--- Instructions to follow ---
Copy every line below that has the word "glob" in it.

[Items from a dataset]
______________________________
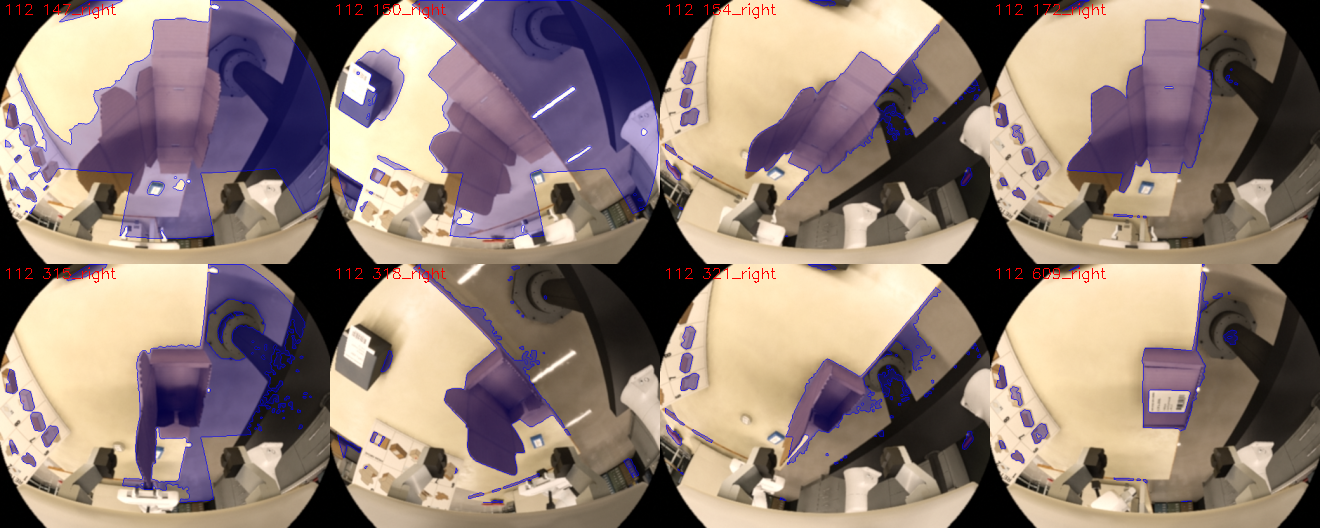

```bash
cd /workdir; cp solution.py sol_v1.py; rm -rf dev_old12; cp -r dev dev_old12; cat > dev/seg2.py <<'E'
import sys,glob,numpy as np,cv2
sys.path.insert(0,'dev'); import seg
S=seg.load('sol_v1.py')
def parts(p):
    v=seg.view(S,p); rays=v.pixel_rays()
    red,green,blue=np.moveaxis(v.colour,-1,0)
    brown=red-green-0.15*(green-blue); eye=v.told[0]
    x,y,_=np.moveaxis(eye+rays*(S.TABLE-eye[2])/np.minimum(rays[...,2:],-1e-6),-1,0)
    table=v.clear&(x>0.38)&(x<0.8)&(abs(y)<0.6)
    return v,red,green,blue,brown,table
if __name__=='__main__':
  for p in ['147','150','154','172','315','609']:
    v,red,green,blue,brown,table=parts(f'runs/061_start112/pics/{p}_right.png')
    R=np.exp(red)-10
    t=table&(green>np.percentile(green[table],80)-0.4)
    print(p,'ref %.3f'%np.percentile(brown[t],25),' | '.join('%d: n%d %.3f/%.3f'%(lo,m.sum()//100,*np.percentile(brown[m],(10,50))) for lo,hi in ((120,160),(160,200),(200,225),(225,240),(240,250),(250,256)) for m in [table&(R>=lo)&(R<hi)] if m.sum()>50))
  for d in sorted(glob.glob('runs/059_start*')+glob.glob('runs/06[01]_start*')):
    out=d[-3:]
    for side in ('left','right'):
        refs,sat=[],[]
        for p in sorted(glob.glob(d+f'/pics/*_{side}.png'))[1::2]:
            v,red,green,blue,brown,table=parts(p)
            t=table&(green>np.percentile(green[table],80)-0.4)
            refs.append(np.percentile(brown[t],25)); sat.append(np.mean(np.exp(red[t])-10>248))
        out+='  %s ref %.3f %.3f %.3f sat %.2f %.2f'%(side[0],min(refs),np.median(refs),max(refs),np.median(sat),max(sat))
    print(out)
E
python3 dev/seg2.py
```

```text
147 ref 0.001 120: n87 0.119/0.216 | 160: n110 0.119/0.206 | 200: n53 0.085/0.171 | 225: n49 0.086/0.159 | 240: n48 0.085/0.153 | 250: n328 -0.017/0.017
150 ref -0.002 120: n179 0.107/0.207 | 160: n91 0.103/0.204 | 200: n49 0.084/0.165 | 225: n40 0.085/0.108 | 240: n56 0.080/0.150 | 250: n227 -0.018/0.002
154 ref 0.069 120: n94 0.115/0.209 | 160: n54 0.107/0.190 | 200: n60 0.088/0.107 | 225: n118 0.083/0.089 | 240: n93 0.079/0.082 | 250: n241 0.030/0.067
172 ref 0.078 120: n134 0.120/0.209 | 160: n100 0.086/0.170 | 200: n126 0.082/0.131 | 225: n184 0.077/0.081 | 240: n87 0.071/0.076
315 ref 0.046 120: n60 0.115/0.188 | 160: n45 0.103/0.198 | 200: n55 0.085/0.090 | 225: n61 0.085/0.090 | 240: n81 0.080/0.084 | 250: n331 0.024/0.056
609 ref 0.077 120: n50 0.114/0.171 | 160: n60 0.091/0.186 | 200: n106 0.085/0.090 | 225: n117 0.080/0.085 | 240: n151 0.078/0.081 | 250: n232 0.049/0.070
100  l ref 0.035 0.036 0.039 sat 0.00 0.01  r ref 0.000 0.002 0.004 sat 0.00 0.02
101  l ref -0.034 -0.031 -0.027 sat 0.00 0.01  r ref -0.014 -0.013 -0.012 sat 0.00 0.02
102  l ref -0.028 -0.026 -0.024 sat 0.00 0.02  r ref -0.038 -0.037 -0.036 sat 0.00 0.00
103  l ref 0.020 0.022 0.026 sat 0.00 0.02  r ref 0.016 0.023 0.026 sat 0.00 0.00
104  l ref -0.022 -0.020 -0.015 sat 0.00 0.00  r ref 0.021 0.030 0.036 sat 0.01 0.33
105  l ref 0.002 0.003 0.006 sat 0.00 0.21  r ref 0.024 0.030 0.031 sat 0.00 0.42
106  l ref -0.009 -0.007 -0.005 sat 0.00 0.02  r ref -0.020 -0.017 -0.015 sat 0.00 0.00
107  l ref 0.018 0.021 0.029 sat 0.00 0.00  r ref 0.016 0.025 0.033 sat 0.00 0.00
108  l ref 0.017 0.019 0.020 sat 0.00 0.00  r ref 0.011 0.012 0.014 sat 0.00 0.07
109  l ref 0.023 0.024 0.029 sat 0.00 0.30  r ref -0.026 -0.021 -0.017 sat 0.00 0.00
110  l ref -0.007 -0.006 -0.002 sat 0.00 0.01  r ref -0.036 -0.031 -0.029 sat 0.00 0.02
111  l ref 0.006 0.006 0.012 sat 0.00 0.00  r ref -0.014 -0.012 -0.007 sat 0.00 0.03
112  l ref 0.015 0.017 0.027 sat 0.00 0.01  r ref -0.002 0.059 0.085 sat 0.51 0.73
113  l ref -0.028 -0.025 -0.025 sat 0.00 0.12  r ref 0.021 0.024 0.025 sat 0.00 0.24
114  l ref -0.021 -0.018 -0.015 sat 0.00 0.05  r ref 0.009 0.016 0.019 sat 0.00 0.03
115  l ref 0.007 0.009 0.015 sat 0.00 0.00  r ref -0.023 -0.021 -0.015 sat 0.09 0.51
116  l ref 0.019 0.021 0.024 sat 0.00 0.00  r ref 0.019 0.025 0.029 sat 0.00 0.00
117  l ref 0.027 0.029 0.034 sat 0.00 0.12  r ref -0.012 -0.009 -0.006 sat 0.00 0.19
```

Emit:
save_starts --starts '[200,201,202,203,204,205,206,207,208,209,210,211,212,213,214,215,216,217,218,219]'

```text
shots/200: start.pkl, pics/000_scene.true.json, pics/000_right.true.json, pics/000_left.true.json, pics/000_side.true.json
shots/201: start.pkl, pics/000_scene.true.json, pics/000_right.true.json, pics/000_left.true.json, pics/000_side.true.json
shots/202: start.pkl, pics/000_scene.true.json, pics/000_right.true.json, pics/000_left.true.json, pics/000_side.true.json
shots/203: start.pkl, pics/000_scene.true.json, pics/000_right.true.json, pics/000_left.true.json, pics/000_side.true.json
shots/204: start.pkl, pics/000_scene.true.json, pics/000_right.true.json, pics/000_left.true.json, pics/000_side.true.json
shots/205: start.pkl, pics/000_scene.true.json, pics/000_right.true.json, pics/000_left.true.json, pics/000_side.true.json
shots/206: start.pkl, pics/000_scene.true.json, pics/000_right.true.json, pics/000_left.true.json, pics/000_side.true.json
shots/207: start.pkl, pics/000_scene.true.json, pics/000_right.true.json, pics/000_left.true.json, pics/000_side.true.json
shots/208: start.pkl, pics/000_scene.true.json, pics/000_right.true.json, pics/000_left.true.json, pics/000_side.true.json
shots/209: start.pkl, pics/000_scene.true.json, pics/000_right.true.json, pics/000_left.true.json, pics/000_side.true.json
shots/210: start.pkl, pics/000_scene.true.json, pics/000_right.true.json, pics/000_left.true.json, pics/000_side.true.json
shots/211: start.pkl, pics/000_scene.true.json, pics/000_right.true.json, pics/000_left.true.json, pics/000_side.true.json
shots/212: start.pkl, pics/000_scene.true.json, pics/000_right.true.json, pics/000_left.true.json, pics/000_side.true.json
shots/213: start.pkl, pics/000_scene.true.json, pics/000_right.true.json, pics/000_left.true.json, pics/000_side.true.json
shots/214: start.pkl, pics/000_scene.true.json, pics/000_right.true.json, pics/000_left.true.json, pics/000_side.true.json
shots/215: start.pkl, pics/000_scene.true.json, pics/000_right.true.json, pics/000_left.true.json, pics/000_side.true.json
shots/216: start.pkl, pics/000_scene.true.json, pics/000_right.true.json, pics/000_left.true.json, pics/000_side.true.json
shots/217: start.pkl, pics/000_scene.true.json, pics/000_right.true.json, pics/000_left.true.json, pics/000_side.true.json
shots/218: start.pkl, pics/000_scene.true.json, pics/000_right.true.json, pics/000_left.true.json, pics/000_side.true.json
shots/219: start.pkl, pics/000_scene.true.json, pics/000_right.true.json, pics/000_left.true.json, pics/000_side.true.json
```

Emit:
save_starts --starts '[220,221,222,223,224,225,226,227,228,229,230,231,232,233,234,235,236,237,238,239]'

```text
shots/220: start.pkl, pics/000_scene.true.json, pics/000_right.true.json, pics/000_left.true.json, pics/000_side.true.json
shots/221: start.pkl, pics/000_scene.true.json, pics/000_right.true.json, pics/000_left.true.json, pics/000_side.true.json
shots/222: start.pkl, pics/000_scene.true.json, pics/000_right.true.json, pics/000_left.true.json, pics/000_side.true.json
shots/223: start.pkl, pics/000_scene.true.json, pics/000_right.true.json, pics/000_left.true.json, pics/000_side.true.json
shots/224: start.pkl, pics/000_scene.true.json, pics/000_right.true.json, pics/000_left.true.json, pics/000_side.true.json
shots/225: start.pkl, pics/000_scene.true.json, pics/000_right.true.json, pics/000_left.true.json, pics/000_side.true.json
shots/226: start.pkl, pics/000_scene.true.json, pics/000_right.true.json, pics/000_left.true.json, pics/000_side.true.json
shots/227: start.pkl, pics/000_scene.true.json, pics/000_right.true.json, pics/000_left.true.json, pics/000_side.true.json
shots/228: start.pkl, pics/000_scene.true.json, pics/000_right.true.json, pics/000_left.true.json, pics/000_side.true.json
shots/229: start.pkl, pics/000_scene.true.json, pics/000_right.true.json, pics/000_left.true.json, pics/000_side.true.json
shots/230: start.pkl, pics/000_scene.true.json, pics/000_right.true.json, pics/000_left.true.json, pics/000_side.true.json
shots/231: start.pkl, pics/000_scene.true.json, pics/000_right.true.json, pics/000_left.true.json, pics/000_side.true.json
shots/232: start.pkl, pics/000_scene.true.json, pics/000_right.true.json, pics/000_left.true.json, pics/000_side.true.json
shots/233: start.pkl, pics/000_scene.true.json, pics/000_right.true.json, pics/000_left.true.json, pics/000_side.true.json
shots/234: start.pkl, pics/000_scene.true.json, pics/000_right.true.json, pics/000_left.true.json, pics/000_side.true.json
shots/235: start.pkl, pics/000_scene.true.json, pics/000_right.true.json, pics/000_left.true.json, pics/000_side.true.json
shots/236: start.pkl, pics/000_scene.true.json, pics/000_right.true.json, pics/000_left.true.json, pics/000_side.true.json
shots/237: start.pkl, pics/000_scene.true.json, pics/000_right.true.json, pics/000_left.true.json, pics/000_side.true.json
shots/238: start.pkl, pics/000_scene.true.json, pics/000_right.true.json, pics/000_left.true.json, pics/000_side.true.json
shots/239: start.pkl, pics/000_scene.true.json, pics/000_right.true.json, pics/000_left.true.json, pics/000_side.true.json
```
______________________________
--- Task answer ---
import sys,glob,numpy as np,cv2
  for d in sorted(glob.glob('runs/059_start*')+glob.glob('runs/06[01]_start*')):
        for p in sorted(glob.glob(d+f'/pics/*_{side}.png'))[1::2]:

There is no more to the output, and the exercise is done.